Así vivía, cuando una tarde, paseando, ya cerca del obscurecer, por la plaza, muy concurrida, de San Pedro, sintió el choque de una mirada que parecía ocupar todo el espacio con una infinita dulzura. Por sitios de las entrañas que él jamás había sentido, se le paseó un escalofrío sublime, como si fuera precursor de una muerte de delicias: o todo iba a desvanecerse en un suspiro de placer universal, o el mando iba a transformarse en un paraíso de ternuras inefables. Se detuvo; se llevó las manos a la garganta y al pecho. La misma conciencia, una muy honda, que le había dicho que allá lejos se habría satisfecho brindando con la propia sangre al amor divino, ahora le decía, no más clara: «O aquello o esto».
-Otra voz, más profunda, menos clara, añadió: «Todo es uno». Pero «no» -gritó el alma del buen sacerdote: «Son dos cosas; esta más fuerte, aquella más santa. Aquella para mí, esta para otros». Y la voz de antes, la más honda, replicó: «No se sabe».

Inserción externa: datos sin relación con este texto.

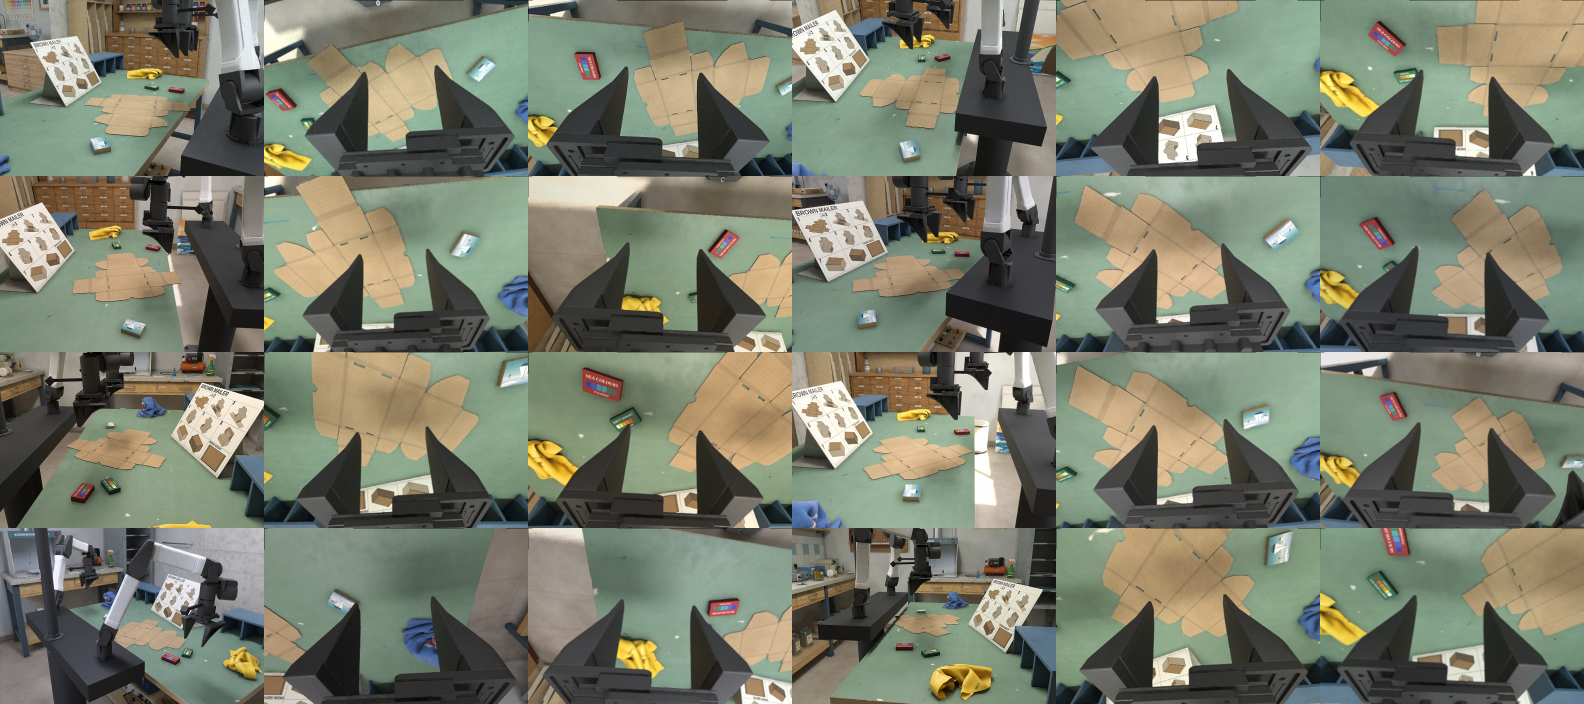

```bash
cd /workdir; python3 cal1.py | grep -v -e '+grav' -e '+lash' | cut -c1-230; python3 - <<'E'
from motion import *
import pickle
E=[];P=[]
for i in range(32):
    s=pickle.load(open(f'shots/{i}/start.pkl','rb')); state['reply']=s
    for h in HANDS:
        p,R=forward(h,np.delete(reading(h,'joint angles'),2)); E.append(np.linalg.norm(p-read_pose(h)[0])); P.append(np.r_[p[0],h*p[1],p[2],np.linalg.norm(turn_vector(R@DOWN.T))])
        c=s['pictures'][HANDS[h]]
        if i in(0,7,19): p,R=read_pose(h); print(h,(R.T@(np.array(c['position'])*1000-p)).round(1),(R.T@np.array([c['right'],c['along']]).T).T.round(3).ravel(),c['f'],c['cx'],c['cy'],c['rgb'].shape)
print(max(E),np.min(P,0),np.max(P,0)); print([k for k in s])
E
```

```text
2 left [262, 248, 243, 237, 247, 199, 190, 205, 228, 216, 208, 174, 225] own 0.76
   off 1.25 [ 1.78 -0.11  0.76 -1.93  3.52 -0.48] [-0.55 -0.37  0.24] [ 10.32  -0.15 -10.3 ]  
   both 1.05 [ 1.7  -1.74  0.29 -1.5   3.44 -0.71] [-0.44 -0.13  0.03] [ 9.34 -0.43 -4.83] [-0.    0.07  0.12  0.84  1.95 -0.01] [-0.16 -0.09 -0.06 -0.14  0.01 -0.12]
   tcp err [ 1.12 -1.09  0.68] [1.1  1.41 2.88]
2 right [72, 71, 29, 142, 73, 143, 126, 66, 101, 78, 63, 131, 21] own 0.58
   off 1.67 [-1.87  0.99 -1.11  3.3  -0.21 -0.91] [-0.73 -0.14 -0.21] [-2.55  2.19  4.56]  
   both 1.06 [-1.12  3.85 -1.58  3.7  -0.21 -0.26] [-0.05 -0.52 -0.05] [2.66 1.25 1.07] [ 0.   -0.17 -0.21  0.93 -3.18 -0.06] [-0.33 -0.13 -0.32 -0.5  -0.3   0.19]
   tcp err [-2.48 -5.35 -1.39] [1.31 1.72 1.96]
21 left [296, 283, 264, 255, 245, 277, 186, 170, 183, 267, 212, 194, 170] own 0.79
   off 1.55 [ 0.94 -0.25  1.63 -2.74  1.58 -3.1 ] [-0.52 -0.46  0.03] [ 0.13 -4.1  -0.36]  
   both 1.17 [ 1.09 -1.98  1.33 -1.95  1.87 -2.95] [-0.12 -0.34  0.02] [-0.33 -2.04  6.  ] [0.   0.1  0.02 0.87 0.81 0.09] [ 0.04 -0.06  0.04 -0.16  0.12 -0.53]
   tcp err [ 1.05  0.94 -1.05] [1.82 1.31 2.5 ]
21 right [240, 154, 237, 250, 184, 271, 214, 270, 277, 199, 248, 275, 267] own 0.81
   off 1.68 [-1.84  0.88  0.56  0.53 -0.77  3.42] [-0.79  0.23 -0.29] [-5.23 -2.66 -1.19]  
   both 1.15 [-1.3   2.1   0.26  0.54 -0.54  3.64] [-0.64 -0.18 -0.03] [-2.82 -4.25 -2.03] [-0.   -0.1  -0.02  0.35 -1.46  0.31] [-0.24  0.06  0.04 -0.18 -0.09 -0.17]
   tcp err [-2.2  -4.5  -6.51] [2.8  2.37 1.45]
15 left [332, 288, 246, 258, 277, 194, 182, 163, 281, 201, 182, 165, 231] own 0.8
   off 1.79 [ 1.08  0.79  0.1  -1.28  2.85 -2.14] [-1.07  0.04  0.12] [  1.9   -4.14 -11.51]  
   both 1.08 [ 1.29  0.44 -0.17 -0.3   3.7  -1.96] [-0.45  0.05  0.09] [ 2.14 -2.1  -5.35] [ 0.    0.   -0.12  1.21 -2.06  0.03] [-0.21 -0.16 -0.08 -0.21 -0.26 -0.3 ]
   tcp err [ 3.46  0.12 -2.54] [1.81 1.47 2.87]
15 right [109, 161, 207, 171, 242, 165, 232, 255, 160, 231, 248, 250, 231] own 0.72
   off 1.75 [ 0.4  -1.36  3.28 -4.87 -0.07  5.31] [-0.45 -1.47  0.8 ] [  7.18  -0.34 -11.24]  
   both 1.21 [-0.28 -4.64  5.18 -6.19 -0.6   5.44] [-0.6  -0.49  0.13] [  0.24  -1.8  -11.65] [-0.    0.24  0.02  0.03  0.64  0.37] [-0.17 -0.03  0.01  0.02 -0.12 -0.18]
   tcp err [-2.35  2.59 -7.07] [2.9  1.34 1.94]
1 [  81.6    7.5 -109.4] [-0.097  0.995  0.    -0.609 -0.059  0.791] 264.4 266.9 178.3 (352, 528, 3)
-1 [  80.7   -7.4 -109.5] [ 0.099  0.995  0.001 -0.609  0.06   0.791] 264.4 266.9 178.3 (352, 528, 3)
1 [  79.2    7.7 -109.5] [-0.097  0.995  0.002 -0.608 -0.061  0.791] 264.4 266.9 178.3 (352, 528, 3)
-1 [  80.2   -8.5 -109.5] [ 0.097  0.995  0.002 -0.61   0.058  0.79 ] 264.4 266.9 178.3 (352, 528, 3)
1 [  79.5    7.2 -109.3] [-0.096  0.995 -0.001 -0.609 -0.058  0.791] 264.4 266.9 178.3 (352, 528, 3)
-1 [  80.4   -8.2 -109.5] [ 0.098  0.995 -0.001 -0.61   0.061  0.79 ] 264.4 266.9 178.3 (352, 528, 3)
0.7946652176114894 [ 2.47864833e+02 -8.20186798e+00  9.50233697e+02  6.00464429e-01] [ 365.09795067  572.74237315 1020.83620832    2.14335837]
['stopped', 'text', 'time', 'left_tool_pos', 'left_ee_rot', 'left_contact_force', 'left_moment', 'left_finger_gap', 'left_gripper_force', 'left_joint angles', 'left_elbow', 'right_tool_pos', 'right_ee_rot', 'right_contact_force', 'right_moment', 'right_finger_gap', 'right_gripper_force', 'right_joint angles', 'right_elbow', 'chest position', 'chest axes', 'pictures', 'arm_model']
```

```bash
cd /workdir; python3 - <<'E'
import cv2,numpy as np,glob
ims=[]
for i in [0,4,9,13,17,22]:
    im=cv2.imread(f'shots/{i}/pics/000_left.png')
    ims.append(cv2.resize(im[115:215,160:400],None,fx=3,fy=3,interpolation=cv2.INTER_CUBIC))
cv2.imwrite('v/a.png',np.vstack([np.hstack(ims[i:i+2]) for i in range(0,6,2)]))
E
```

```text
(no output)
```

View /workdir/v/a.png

 La mirada había desaparecido. Juan de Dios se repuso un tanto y siguió conversando con sus amigos, mientras de repente le asaltaba un recuerdo mezclado con la reminiscencia de una sensación lejana. Olió, con la imaginación; a agua de colonia, y vio sus manos blancas y pulidas exten-diéndose sobre un grupo de fieles para que se las besaran. Él era un misacantano, y entre los que le besaban las manos perfumadas, las puntas de los dedos, estaba una niña rubia, de abundante cabellera de seda rizada en ondas, de ojos negros, pálida, de expresión de inocente picardía mezclada con gesto de melancólico y como vergonzante pudor. Aquellos ojos eran los que acababan de mirarle. La niña era ya una joven esbelta, no muy alta, delgada, de una elegancia como enfermiza, como una diosa de la fiebre. El amor por aquella mujer tenía que ir mezclado con dulcísima caridad. Se la debía querer también para cuidarla. Tenía un novio que no sabía de estas cosas. Era un joven muy rico, muy fatuo, mimado por la fortuna y por sus padres. Tenía la mejor jaca de la ciudad, el mejor tílburi, la mejor ropa; quería tener la novia más bonita. Los diez y seis años de aquella niña fueron como una salida del sol, en que se fijó todo el mundo, que deslumbró a todos. De los diez y seis a los diez y ocho la enfermedad que de años atrás ayudaba tanto a la hermosura de la rubia, que tanto había sufrido, desapareció para dejar paso a la juventud. Durante estos dos años Rosario, así se llamaba, hubiera sido en absoluto feliz... si su novio hubiese sido otro; pero el de la mejor jaca, el del mejor coche la quiso por vanidad, para que le tuvieran envidia; y aunque para entrar en su casa (de una viuda pobre también, como la madre de Juan, también de costumbres cristianas) tuvo que prometer seriedad, y muy pronto se vio obligado a prometer próxima y segura coyunda, lo hizo aturdido, con la vaga conciencia de que no faltaría quien le ayudara a faltar a su palabra. Fueron sus padres, que querían algo mejor (más dinero) para su hijo.
El pollo se fue a viajar, al principio de mala gana; volvió, y al emprender el segundo viaje ya iba contento. Y así siguieron aquellas relaciones, con grandes intermitencias de viajes, cada vez más largos. Rosario estaba enamorada, padecía... pero tenía que perdonar. Su madre, la viuda, disimulaba también, porque si el caprichoso galán dejaba a su hija el desengaño podía hacerla mucho mal; la enfermedad, acaso oculta, podía reaparecer, tal vez incurable. A los diez y ocho años Rosario era la rubia más espiritual, más hermosa de su pueblo; sus ojos negros, grandes y apasionados dolorosamente, los más bellos, los más poéticos ojos... pero ya no era el sol que salía. Estaba acaso más interesante que nunca, pero al vulgo ya no se lo parecía. «Se seca» -decían brutalmente los muchachos que la habían admirado, y pasaban ahora de tarde en tarde por la solitaria plazoleta en que Rosario vivía.